Methods and analysis: The studies assessing the utilization of mHealth in managing patients with diabetes mellitus in Africa were considered based on the PICO method: Population, Intervention, Comparator, and Outcomes. MEDLINE, PubMed, SCOPUS, and the Pan African Clinical Trials Registry were searched. Two authors, independent of each other, screened titles and abstracts retrieved using the search strategy, retrieved the full-text articles, and assessed them for eligibility, extracting data after that. A third independent reviewer was brought in to resolve disagreements between the two authors by discussion. The revised Cochrane Collaboration Risk of Bias Tool was used to assess the quality of included studies. A narrative synthesis of extracted data was done due to the paucity of eligible studies, and the results were summarized in a meta-analysis.

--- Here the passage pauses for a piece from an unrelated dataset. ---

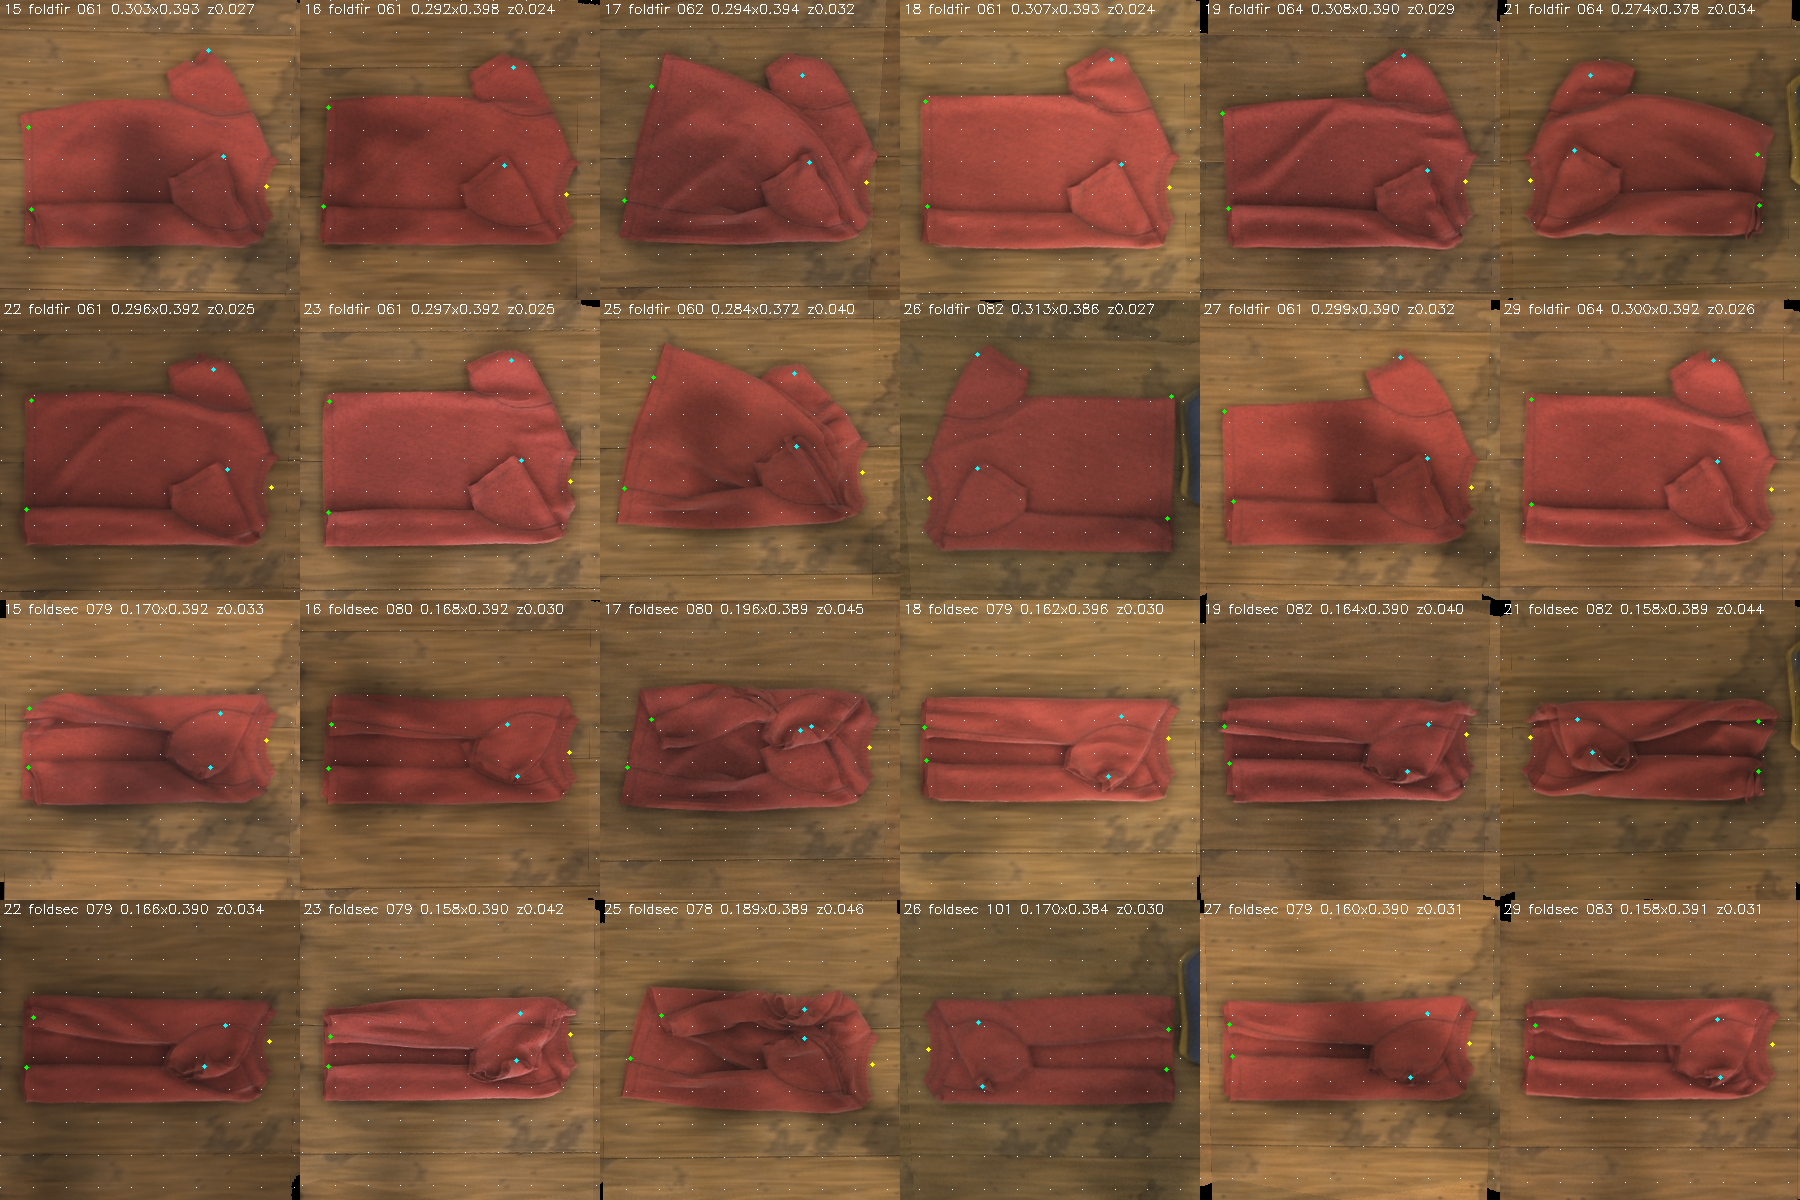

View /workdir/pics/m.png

Results: None of the six included studies measured the mean FPG or percentage changes as primary outcomes. Five measured the percentage change in HbA1c from baseline to the end of the study. The percentage change in HbA1c from the baseline ranged from 3.6% to 20.53%, achieving significance in three studies. In the meta-analysis the overall WMD (95% CI) was 0.992 (0.48, 1.50). This, in combination with a high z score of 3.822, p <0.001 suggests a statistically significant overall effect that is not likely due to chance. However, a considerable heterogeneity (I2 = 63.9%, p = 0.026) was present implying that the observed effect may not be generalizable to all the studies due to differences in study characteristics in this case most likely sample size and duration of study. None of the studies addressed the secondary outcomes of measuring the direct relationships between these mHealth interventions and the prevention or early detection of diabetes complications.
Conclusion: Overall, there was a statistically significant reduction in HbA1c levels among individuals living with type 2 diabetes in Africa following mHealth interventions. Few studies were included in the meta-analysis with significant heterogeneity. Therefore, we recommend more well-designed randomized controlled trials to investigate the implementation and efficacy of mHealth in the management of diabetes mellitus in Africa.